1.0 oz (30 ml)
Elena Rubin Remedy is the ideal companion for skin that's flushed and irritated, or just in need of a detoxifying pick-me-up. This cooling, lightweight serum was originally invented by Elena Rubin to calm her model clients' overly stressed complexions, and now you can benefit from its anti-inflammatory properties as well. Our reviewer
loved how it really perked up her irritated and dry skin; try it for yourself and see what she means!
Elena Rubin's key ingredient is perfluorodecalin, which oxygenates upon contact, refreshing exhausted skin and releasing toxins. Plus, a variety of botanicals, antioxidants and even palmitoyl tripeptide-8 speed healing, soothe, and calm to reduce acute and chronic skin inflammation.

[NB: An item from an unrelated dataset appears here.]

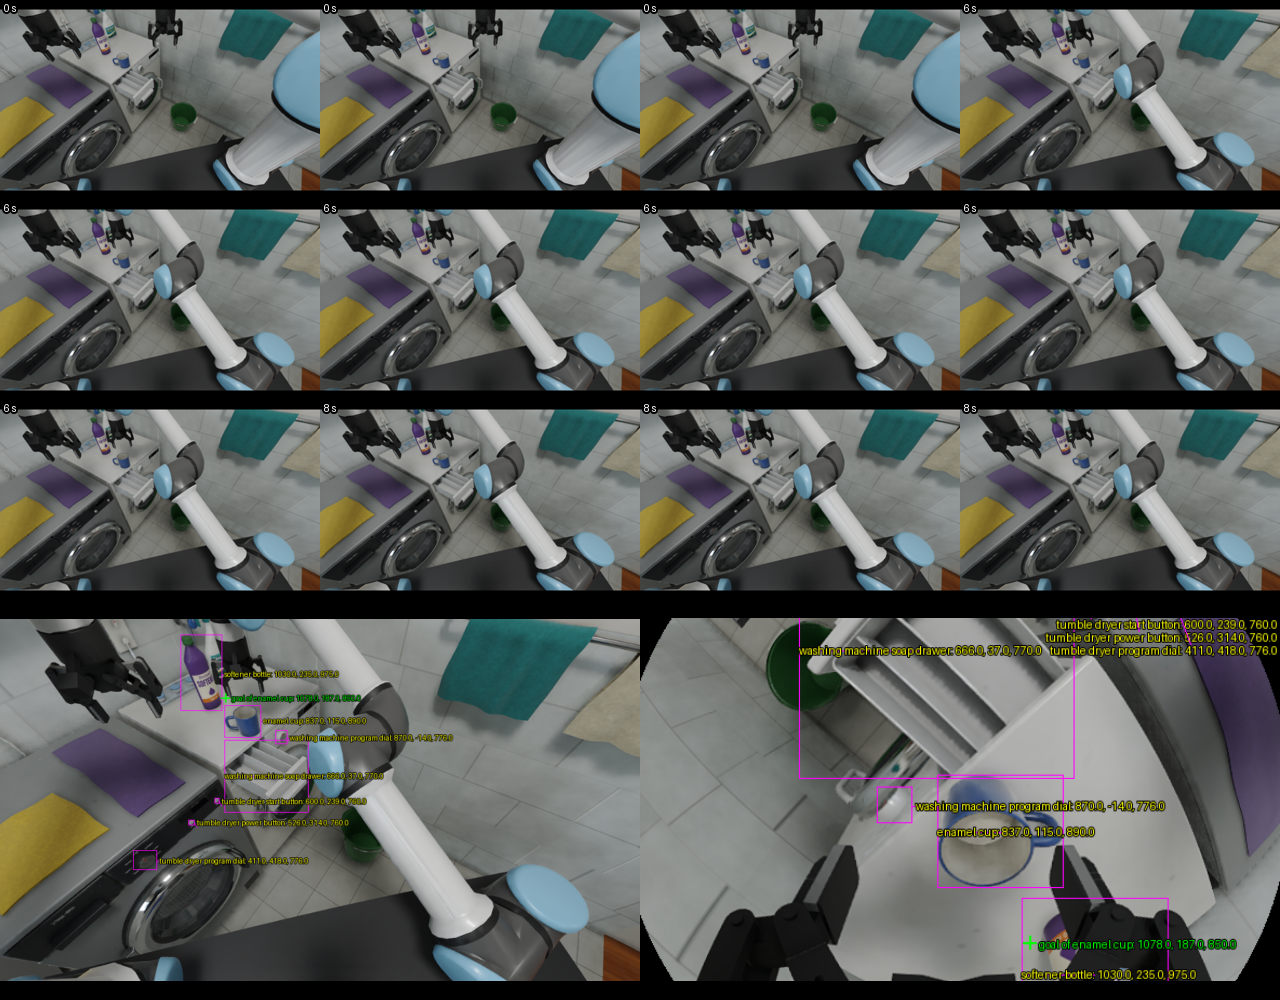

Tested for 30 days and approved by Nina:
Elena Rubin’s Remedy arrived at my door shortly after I read Marta’s post on the use of alcohol in cosmetics and its effects on skin. It was perfect timing because Remedy smells like something you’d cut with Red Bull — maybe even use in a pinch to clean a wound. Therefore, it’s no surprise that ingredients 3 and 4 are both alcohols. As Marta noted in her post, some forms of alcohol are more helpful than others and, unfortunately, the Alcohol Denat in Remedy is a more dehydrating and cytotoxic distillation. Yet, Remedy is a great product that does exactly what it says it will and then some (just when you thought I was going to reject it!). In fact, I condone its use of alcohol; it’s just that given its high concentration, I wish it were better quality.
Lately, my skin has been dry from brittle winter air, and of course breaking out as well (I’m just lucky that way). Although in the near-term, the alcohol could be counted on to dry my pimples, I worried it would kick my skin further out of balance, inflame my eczema and then worsen my breakout (cue vicious cycle). But as Marta mentions, alcohol promotes skin penetration, which is a good thing when a product is as solidly nutritious as Remedy. My skin healed quickly and has stayed calm and clear, even through PMS and subsequent self-medication with Girl Scout cookies. Come my monthly tribulation, I can expect three to four volcanic pimples, and skin that’s tired, dull and deflated. But I’ve breezed through hormonal turbulence, as well as fluctuating temperatures and rising pollen counts, with skin that’s clear and glowing. Best of all, the bane-of-my-existence broken veins, which become extra-dilated when my skin is inflamed, are a lot less noticeable.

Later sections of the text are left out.